International brand managers and strong social media presence. Part 1

7th August

 

 

Written by Pernilla Arbajian

Introduction

According to Chrisodoulides (2009), the way in which companies communicate their brands and their name has changed throughout the past years. Communication has shifted from a “one-sided communication model” in which the company decides on the image it wants to portray to the market to a “many-to-many communication” model (Chrisodoulides, 2009) in which the company has limited or no control over its image. This shift started a few years ago with the development of the web 2.0 (Akar, 2013). Today everyone has the ability to post “text, images, audio and videos” on the internet without encountering difficulties: the different social media platforms (such as Facebook, Twitter, YouTube, blogs and others) enable people to easily communicate their opinions and thoughts with others (Akar, 2013). As stated by Akar (2013), this new marketing technique has “higher credibility and trust than traditional media”; people are highly influenced by what they read, what others have said about a product and what products competitors have to offer; today all this can be found online.
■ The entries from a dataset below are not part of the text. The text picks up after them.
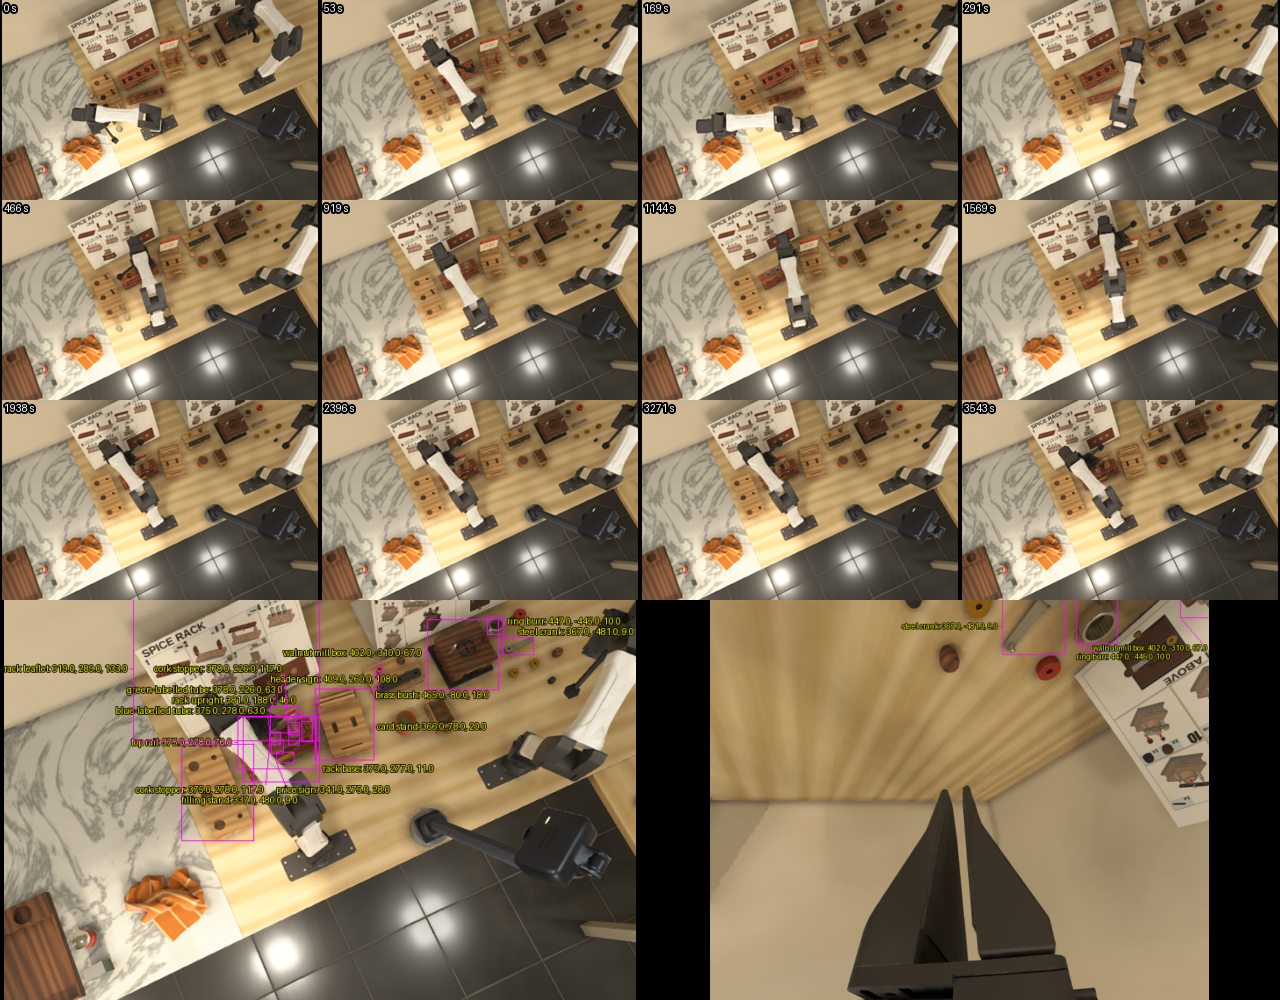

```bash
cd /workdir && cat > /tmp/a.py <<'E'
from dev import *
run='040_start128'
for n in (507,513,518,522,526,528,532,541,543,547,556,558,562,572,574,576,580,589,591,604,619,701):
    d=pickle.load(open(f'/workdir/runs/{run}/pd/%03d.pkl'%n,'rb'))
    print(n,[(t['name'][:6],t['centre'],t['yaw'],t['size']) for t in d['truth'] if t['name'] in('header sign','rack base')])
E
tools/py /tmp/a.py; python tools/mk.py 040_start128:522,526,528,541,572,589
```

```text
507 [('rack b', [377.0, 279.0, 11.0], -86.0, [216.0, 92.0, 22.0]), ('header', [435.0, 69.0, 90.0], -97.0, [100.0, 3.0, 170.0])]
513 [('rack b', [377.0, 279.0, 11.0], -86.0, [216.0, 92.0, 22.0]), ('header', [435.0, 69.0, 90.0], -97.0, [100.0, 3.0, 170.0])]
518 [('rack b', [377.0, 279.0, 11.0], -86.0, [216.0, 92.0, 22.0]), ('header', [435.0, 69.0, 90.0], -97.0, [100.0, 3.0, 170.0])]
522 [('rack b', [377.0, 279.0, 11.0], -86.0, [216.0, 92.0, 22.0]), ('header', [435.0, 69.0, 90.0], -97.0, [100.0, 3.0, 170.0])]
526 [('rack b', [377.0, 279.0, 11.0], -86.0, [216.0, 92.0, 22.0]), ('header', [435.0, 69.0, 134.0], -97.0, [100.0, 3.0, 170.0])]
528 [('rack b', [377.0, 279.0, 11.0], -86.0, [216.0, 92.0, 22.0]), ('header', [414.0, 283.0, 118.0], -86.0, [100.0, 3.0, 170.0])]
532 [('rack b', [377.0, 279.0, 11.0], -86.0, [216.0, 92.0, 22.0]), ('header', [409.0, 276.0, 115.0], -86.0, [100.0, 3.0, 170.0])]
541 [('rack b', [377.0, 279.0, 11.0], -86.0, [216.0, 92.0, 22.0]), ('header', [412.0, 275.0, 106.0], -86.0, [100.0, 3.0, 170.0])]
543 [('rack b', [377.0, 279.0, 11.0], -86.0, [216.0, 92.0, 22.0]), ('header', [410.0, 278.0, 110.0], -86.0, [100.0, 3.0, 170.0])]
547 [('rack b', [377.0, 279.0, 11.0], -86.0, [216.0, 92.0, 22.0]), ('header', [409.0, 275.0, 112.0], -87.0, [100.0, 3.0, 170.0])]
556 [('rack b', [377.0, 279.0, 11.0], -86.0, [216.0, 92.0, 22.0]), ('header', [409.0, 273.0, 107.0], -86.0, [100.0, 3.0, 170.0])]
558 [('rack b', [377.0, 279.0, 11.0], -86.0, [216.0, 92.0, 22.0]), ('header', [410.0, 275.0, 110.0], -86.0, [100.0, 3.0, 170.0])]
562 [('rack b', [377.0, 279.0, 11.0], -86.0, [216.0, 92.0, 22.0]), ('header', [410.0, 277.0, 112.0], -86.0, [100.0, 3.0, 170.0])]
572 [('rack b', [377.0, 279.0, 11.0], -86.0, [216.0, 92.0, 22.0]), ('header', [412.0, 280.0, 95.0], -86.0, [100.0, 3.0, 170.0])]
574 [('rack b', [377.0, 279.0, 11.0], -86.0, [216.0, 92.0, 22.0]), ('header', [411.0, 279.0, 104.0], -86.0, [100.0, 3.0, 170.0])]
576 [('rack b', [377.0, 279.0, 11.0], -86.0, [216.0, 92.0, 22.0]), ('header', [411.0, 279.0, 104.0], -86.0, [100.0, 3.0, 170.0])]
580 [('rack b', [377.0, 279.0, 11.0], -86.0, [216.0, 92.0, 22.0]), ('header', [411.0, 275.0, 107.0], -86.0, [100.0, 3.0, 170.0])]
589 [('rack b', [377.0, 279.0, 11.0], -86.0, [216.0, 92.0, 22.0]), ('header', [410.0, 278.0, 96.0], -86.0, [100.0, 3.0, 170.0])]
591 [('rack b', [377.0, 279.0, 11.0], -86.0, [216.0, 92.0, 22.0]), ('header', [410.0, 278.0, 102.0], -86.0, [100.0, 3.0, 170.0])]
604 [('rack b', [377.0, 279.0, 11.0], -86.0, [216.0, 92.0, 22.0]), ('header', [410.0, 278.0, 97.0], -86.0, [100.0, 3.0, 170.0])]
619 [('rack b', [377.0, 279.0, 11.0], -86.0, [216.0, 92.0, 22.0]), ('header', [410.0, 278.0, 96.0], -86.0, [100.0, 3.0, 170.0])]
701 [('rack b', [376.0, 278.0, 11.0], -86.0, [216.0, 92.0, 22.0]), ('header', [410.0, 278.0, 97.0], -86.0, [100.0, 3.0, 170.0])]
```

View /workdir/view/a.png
Thus, it is mandatory for companies to develop their social media presence and increase “visibility on the Internet for the purpose of presenting its products and services” (Akar, 2013). Companies with a strong social media presence can “boost brand awareness, trial, and ultimately sales” (Barwise and Meehan, 2010). In addition their strong social media presence is beneficial for customers who are thus able to find the needed information on a specific brand/product (Akar, 2013). In short, other than online marketing, social media presence “is about relationships”; it is being talked and read about on the different social media platforms (Arnelli and Villanueva, 2011). Despite its various benefits, social media presence can be disadvantageous especially for the “strong brands” (Krishnamurthy and Kucuk, 2009) that are highly involved in social media platforms.

Findings

From manager’s control to audience power

Online word of mouth (WOM) marketing has “gained even more credibility” since companies and customers started to use the Internet and thus started to use the two way online communication model (Sandes and Urdan, 2013). Online WOM has also gained more “trust than traditional media” (Akar, 2013). “Information users on the Web” take into account the online reviews and posts provided by those who participate in the two way online communication, they use the information found online to judge “the quality of the information they are looking for (Winer, 2009). Online information flows at a spectacularly high speed. This allows information seekers to easily and quickly access what others write about specific “products, brands or companies, and these comments have become a reference for more and more people” (Sandes and Urdan, 2013). There are several social media platforms from which “products, brands or companies” can gain social media presence: blogs, social networking sites, photos sharing sites and others (Akar, 2013). This is the reason why marketers are unable to escape the online word of mouth. As mentioned by Weinberg and Pehlivan ( 2011) transparency is a key element in the “media process”; today companies or brands that have social media presence are unable to hide information about them. The Internet enables anyone to get the information posted online, no matter if it is negative or positive. In consequence, “information flows out of a business’s control” (Akar, 2013). Since, as mentioned above, customers rely on others reviews, “peer opinion becomes a major influence on buying behavior” (Akar, 2013). Social media presence has shifted the communication control from the company to the audience.

Anti-branding communities

The social media platforms allow anyone to participate in the two way online communication including “customers, competitors, observers, employees, and interested collectives” (Muniz and Schau, 2011). People interested to participate in discussions about a specific product, brand or company have formed online “brand communities” (Muniz and Schau, 2011). These groups include “product evaluation forums”, “online product reviews” and others; they permit people to contribute beneficial information about specific products (Krishnamurthy and Kucuk, 2009). On the other hand, some people participate in “anti-brand sites” (Krishnamurthy and Kucuk, 2009) by giving negative reviews on products, brands and companies. In addition, boycotting communities have emerged on the internet through the different social media platforms; these communities also try to demolish the reputation of the brand, product and company (Krishnamurthy and Kucuk, 2009). Competitors also exist on the social media and as in the real life; they try to gain the most market share. Competitors tend to communicate negative information about the others even on those social media platforms (Krishnamurthy and Kucuk, 2009).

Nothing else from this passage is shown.